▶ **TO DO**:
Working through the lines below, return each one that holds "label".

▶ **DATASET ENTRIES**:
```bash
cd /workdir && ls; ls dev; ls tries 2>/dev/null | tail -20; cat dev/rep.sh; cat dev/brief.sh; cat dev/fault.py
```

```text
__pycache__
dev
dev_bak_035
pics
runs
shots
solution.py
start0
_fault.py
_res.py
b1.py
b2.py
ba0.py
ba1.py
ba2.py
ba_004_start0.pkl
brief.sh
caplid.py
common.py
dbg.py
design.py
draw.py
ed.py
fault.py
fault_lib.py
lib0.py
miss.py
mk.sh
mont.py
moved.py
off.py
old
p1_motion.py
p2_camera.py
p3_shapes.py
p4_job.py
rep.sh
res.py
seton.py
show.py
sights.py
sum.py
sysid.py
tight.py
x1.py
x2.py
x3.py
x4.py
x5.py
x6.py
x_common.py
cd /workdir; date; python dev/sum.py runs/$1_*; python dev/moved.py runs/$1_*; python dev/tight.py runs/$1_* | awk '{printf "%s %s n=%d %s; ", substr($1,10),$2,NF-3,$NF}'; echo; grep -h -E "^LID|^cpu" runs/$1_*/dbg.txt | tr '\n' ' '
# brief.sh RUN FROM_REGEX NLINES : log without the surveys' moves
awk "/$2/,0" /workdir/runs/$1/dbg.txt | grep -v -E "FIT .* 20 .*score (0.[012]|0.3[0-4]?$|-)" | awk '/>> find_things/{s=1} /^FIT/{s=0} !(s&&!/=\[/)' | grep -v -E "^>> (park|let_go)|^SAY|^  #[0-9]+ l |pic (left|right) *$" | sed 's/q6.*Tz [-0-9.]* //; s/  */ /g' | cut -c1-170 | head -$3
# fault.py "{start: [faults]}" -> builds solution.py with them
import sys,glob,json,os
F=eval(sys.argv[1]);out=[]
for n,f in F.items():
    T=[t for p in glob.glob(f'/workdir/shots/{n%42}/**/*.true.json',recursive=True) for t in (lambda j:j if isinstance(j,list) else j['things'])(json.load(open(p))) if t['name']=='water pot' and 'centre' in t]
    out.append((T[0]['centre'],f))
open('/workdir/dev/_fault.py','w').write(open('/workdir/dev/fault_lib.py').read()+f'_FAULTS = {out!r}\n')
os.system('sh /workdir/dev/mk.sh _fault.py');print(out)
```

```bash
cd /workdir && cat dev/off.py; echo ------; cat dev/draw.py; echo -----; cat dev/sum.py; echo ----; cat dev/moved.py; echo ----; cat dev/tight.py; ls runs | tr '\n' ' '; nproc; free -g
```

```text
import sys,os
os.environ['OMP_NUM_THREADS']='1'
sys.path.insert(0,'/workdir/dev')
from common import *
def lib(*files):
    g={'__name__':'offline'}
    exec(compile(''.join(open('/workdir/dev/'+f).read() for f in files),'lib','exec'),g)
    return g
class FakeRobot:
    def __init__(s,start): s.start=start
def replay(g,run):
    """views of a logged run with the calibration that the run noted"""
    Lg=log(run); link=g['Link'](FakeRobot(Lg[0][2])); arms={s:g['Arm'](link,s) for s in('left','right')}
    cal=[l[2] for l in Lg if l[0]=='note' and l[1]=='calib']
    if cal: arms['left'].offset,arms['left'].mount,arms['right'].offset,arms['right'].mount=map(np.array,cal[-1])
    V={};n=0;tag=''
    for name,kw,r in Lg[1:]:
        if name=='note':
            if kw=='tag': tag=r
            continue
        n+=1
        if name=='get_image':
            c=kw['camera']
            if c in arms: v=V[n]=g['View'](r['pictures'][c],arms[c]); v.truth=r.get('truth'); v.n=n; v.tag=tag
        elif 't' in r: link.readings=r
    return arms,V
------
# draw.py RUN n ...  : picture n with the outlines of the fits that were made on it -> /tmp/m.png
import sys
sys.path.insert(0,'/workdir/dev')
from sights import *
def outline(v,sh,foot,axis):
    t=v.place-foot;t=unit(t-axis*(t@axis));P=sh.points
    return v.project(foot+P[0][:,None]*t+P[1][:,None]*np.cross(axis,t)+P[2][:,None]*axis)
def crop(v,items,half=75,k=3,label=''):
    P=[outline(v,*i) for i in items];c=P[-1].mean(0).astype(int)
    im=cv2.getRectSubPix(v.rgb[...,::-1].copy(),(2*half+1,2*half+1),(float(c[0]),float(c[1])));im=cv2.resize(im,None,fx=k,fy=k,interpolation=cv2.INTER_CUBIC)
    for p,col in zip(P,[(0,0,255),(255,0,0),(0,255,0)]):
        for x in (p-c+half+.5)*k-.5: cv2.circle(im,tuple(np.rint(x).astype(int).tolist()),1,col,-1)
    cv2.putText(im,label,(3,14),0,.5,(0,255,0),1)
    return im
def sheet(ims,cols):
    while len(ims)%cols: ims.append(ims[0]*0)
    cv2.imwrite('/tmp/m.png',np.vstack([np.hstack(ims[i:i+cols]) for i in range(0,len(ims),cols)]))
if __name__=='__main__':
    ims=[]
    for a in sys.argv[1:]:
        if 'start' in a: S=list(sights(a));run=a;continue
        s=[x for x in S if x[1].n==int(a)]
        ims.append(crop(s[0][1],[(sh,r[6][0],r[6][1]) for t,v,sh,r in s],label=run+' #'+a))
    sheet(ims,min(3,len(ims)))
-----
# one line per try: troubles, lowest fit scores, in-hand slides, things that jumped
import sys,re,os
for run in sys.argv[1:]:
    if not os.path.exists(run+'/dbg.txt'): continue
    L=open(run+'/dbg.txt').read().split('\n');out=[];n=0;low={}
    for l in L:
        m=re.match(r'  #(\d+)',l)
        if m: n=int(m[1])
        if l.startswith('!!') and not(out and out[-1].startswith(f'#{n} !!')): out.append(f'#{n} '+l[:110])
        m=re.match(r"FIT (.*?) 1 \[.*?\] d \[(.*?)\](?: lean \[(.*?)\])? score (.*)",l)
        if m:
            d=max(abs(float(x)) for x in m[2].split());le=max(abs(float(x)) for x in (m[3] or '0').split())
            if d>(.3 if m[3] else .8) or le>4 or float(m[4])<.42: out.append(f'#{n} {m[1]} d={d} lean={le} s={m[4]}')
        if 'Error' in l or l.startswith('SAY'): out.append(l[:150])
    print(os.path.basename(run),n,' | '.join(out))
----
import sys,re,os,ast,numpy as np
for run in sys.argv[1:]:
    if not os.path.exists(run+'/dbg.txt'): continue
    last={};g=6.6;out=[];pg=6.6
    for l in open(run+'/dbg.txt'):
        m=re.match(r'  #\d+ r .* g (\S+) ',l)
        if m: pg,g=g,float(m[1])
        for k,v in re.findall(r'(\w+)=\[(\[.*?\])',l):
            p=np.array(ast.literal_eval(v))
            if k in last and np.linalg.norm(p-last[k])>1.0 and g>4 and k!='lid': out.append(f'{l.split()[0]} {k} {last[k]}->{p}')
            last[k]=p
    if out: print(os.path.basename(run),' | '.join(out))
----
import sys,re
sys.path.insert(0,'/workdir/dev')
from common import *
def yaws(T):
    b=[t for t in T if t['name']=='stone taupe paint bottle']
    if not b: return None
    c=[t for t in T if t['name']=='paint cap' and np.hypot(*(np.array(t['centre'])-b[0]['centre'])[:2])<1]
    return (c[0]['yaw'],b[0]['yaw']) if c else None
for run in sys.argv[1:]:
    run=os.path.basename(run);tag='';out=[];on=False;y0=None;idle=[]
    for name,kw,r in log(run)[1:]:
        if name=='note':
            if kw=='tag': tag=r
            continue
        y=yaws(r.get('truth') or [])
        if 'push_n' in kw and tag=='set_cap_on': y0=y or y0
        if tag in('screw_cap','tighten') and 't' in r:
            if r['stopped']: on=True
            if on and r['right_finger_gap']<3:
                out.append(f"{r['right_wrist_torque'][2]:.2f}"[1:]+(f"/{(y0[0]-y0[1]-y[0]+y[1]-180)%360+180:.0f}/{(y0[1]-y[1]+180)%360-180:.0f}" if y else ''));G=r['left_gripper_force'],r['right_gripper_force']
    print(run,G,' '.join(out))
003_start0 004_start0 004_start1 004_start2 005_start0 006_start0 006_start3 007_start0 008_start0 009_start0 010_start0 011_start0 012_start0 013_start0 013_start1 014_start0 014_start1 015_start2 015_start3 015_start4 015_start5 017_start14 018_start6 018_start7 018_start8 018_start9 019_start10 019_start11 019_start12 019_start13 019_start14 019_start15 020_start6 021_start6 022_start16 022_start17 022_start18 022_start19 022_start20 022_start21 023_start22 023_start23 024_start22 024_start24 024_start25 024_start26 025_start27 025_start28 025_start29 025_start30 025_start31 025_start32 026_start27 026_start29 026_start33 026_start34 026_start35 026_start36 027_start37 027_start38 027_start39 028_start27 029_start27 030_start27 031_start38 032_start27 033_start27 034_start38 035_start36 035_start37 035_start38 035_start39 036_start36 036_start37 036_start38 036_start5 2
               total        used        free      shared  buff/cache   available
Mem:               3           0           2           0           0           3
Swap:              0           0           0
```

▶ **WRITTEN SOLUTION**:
def crop(v,items,half=75,k=3,label=''):
    cv2.putText(im,label,(3,14),0,.5,(0,255,0),1)
        ims.append(crop(s[0][1],[(sh,r[6][0],r[6][1]) for t,v,sh,r in s],label=run+' #'+a))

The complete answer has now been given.